One of the keys to the company’s success is its organized chapters of H.O.G. (Harley Owners Group) that boast 650,000 members worldwide and offer numerous activities for their riders locally, nationally, and even internationally. Races, rallies, motorcycle shows, and tours around the world foster camaraderie among bikers. Griffiths and his wife actively participate in local biking activities and rides organized by their Harley dealership. Picnics, poker rides (in which you have a map and get cards punched each time you stop at a check-in point), and fundraisers (in which you collect pledges for the miles you ride), are some of the events locally sponsored. Griffiths says he and his wife try to do one of the Harley activities at least once a month. “It gives you an excuse to ride,” he acknowledges.

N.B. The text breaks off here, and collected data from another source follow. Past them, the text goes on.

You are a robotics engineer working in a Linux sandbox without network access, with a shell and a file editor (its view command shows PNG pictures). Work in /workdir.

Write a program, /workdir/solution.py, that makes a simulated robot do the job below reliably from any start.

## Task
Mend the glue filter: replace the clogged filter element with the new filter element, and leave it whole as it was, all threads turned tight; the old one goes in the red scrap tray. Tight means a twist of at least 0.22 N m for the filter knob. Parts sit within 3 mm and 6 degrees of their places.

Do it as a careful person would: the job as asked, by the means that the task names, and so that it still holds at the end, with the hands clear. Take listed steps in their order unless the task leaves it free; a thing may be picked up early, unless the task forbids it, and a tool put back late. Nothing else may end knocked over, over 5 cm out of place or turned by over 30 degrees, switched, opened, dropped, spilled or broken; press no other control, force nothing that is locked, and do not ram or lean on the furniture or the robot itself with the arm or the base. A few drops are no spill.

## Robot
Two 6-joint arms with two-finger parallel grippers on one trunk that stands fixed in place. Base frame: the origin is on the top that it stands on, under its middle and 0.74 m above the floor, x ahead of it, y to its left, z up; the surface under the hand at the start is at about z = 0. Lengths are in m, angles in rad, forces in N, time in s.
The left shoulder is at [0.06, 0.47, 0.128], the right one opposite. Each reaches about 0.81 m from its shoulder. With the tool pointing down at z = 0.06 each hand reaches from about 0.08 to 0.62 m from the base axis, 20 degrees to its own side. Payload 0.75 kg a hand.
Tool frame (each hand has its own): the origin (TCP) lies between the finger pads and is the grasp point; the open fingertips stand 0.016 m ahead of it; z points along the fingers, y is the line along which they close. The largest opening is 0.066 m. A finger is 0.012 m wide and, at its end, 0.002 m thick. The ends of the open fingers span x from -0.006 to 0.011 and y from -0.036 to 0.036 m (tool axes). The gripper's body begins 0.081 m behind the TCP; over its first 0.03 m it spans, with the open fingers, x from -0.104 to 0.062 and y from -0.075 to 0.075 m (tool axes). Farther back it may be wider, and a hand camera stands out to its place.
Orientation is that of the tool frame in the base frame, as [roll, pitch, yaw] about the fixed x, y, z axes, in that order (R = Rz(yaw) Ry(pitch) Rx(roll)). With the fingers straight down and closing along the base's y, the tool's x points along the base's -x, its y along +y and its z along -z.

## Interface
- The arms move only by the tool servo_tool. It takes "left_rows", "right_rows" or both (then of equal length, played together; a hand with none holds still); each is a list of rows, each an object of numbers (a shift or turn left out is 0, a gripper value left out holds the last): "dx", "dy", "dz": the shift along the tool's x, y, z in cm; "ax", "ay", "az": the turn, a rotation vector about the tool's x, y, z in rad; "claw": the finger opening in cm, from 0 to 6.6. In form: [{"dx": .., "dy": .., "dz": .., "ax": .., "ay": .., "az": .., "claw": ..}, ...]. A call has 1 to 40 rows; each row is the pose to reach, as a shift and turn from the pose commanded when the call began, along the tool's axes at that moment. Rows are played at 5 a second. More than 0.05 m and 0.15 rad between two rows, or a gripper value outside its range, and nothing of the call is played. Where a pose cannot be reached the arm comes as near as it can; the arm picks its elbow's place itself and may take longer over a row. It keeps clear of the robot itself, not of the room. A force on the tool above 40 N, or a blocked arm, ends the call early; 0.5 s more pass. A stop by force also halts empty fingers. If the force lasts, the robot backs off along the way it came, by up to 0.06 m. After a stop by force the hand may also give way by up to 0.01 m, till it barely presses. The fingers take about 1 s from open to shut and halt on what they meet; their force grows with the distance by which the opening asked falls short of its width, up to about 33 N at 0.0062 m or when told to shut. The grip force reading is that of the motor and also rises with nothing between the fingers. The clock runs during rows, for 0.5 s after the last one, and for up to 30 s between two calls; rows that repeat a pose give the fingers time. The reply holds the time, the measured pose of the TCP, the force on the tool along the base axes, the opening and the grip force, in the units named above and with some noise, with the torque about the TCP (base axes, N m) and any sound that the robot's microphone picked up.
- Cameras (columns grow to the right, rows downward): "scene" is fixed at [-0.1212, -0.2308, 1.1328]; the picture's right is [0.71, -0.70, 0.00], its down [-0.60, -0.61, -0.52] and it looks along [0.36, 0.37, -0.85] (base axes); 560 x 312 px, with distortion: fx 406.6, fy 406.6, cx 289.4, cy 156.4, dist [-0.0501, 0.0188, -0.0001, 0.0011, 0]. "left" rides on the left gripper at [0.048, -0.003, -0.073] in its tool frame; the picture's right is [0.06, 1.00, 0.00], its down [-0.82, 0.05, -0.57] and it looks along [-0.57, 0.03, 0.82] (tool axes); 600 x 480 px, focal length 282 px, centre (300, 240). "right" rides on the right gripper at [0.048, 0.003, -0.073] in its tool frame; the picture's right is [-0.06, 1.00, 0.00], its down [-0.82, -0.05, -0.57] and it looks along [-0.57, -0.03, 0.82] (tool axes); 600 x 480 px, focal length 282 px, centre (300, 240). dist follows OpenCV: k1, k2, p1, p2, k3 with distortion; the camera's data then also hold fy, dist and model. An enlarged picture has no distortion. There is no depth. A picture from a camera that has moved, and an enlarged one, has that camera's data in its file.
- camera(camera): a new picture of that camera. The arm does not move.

Riding their motorcycles has taken them even farther afield. This past summer, they took a two-week vacation to Colorado, visiting relatives and hauling their bikes on a trailer in search of some “curvy roads.” They also detoured to South Dakota for the famous annual Sturgis Motorcycle Rally, where hundreds of thousands of motorcycle riders converged on the small town of Sturgis for a week of races and partying in a family atmosphere.

Even though motorcycle riding is a passion for Griffiths, you won’t often see his Harley parked at George Mason. “I don’t usually ride it to work.” He adds, “Stopping and starting in traffic is not what it’s all about.”